Still wary, Welch gave a trifle. "I have no objection to having you around. Causing trouble, however, is something else again. We're quite capable of running our own affairs, and Peace Haven."
"I'm sure you are. I should have apologized to you when you assured me the attack on Patience White would be taken care of. I'm afraid you'll have to charge my indignation to a lack of understanding."
Mark wondered if Welch was really swallowing all this glib explanation. Probably he didn't care one way or another. Welch said, "You're quite welcome to use the cabin I assigned to you. Come and go as you please. I wish you success in your painting."
The last statement was almost friendly, and Mark was encouraged to the point of asking another question. "Do you have religious services here at Peace Haven?"
If Welch's defenses had slipped a trifle, they immediately shot back into place. "If you're implying that we are not really a religious organization-"
"I'm implying nothing of the sort. I took that for granted. I just thought I might possibly do some sketches of your chapel. The girls of the Haven are quite attractive. I thought a painting with the religious motif might be effective."
"All such services take place out of doors. Perhaps you would be interested."
"I'm sure I would."
"Our big religious festival is Purity day. That takes place in two weeks. The pageantry and the ceremonies are quite beautiful."
"I'll look forward to it."
"In the meantime, make yourself at home."
When they parted, Mark thought Welch was as close to being affable as a man of his nature could ever get. He returned to the Thunderbird and got his painting equipment out of the trunk; enough of it to make a convincing front.

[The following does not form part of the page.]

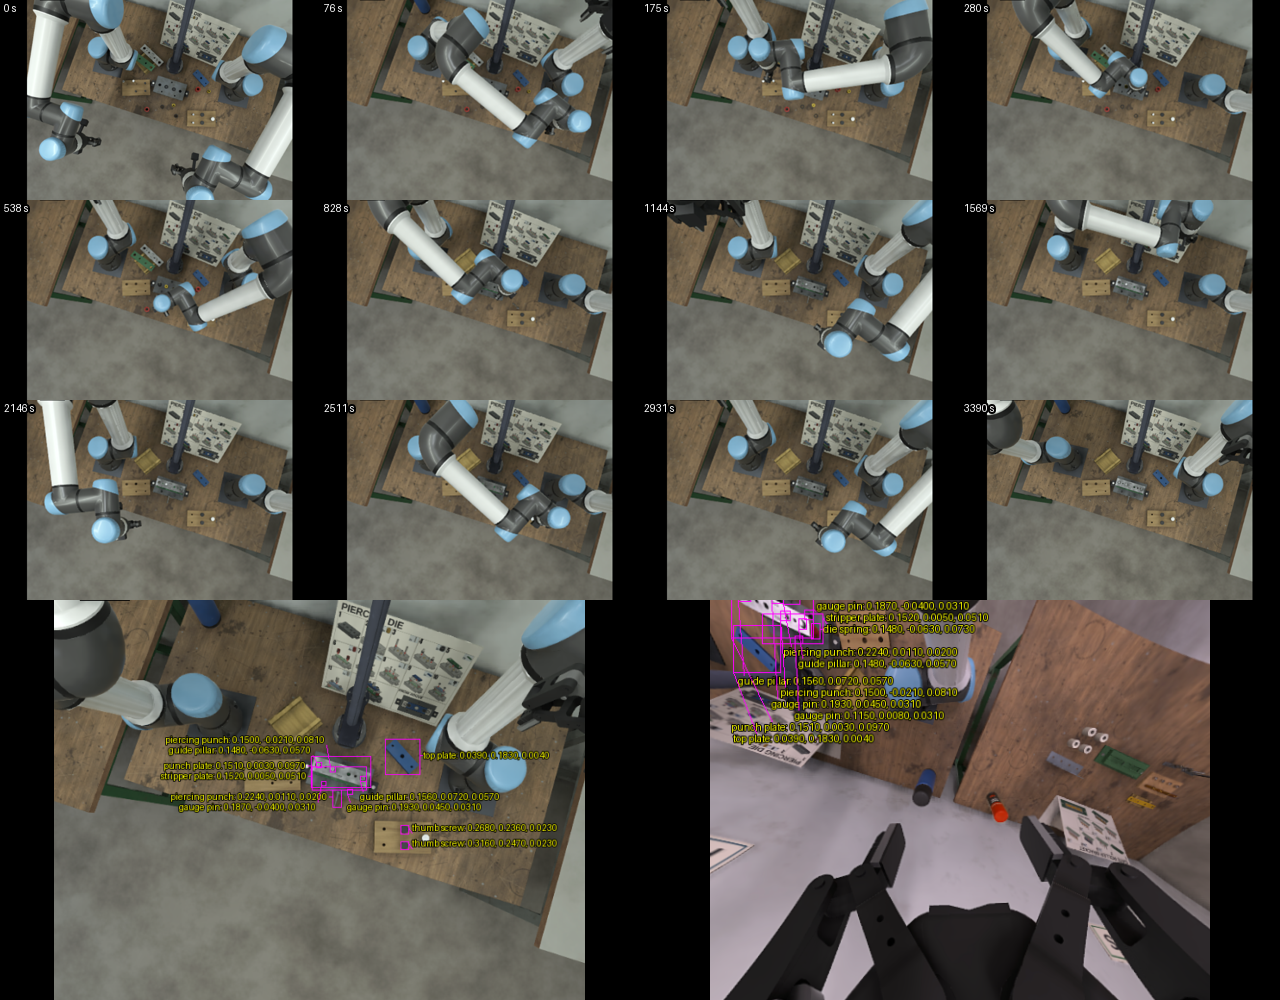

It was a source of great relief to him that Linda had gotten back safely the previous afternoon. He'd left her at the south boundary of the property and watched with some misgivings as she moved off through the Peace Haven woods. Then he returned to his car and drove to the road entrance. He'd gone immediately to the dining hall and found Linda at her post wearing the ridiculous cook's cap. His relief was such that he almost took her in his arms. But he caught himself in time and asked instead for a cup of tea.
Now, enjoying his newly-confirmed welcome, he went to the dining hall again. He entered the kitchen softly and found Linda bending over, looking into the big brick oven where forty loaves of bread were baked.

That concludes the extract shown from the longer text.